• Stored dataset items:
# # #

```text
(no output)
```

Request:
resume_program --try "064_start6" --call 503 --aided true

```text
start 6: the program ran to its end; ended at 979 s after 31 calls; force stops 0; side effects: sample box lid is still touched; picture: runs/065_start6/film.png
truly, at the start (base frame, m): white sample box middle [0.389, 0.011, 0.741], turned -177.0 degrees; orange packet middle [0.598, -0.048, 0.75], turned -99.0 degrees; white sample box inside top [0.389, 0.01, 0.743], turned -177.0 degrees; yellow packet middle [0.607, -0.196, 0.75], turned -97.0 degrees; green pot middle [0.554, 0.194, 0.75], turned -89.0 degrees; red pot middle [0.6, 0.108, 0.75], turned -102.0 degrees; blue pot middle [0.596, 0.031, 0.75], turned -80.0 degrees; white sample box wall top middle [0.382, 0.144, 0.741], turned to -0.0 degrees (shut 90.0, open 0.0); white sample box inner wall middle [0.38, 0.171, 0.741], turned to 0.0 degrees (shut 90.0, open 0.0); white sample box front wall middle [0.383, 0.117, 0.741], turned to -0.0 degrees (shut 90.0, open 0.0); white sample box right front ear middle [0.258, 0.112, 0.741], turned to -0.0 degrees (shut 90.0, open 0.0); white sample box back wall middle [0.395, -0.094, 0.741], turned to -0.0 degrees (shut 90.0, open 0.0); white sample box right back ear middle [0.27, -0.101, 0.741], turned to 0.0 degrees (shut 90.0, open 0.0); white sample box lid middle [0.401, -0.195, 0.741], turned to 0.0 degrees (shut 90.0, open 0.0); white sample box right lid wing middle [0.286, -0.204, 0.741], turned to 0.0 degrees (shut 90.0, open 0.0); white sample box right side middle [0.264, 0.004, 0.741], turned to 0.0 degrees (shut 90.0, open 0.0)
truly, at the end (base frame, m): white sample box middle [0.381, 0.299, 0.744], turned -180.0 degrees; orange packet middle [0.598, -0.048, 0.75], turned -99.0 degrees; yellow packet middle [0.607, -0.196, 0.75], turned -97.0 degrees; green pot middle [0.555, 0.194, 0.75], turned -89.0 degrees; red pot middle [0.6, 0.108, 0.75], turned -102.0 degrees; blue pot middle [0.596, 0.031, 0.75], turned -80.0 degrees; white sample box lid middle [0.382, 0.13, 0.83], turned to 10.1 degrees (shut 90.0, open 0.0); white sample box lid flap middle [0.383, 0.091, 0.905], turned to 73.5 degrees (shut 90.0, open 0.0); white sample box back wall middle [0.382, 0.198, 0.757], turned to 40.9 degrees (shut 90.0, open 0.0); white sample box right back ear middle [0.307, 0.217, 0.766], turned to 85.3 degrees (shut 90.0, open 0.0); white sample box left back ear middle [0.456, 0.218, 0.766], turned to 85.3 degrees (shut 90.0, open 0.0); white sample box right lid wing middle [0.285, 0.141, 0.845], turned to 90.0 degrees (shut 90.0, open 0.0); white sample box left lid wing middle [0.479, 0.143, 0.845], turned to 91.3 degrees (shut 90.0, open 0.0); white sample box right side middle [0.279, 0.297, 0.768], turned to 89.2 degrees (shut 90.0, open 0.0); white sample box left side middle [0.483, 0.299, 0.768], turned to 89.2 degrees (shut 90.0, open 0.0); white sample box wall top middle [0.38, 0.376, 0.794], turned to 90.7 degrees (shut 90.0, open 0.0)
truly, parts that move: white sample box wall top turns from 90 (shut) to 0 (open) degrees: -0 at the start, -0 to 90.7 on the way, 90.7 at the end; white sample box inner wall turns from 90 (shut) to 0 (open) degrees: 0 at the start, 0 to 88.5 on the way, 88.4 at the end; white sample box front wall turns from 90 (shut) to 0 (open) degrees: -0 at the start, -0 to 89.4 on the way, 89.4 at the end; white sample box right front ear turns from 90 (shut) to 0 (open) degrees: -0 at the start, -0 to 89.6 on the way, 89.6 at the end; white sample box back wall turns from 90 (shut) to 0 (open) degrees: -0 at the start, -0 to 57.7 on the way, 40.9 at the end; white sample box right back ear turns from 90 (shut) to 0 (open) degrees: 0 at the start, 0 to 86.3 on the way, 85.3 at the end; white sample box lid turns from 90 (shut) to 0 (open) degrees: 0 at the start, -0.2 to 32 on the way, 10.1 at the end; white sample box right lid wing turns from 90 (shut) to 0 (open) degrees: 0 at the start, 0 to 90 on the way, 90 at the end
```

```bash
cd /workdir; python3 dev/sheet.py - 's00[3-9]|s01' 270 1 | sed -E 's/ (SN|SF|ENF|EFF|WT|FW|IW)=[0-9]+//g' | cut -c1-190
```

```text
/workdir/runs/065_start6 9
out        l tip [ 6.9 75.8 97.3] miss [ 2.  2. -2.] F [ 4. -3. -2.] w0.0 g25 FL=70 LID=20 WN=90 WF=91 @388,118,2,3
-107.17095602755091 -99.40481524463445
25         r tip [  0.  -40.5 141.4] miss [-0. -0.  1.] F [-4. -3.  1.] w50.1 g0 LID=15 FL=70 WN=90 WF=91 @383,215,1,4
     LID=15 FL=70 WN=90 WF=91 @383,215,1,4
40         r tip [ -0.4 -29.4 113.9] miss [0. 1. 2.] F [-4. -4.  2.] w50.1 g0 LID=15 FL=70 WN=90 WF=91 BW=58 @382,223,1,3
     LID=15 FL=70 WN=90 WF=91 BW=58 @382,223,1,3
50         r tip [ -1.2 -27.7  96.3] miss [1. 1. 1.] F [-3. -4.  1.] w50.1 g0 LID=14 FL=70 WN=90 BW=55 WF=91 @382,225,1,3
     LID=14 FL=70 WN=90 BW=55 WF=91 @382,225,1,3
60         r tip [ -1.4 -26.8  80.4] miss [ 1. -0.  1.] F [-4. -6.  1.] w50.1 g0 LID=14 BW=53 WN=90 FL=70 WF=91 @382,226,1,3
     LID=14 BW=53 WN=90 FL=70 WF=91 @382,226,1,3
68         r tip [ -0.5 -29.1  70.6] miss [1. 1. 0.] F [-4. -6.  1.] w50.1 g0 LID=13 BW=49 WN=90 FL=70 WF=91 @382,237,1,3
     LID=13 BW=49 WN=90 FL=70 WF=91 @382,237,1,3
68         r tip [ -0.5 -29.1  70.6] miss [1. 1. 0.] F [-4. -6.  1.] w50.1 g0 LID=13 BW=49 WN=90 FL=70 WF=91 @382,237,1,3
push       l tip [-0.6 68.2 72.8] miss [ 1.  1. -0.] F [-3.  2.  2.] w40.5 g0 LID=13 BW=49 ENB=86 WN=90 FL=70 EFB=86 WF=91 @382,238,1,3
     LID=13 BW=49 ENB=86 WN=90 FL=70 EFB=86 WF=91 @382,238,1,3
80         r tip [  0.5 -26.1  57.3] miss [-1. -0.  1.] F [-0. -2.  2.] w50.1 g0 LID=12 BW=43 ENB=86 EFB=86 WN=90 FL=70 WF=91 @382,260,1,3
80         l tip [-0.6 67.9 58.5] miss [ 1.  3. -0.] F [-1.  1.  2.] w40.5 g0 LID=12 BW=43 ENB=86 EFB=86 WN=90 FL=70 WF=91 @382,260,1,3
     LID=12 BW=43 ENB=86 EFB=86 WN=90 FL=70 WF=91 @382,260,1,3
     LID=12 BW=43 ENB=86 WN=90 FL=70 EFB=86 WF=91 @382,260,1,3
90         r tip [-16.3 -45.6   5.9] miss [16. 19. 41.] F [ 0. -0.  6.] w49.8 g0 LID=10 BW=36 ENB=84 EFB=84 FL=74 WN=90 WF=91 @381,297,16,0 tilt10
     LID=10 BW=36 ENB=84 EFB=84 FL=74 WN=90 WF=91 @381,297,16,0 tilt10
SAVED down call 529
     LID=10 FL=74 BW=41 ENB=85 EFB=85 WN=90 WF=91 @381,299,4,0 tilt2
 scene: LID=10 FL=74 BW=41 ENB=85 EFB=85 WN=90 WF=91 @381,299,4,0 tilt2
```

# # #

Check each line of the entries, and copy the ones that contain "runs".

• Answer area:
start 6: the program ran to its end; ended at 979 s after 31 calls; force stops 0; side effects: sample box lid is still touched; picture: runs/065_start6/film.png
/workdir/runs/065_start6 9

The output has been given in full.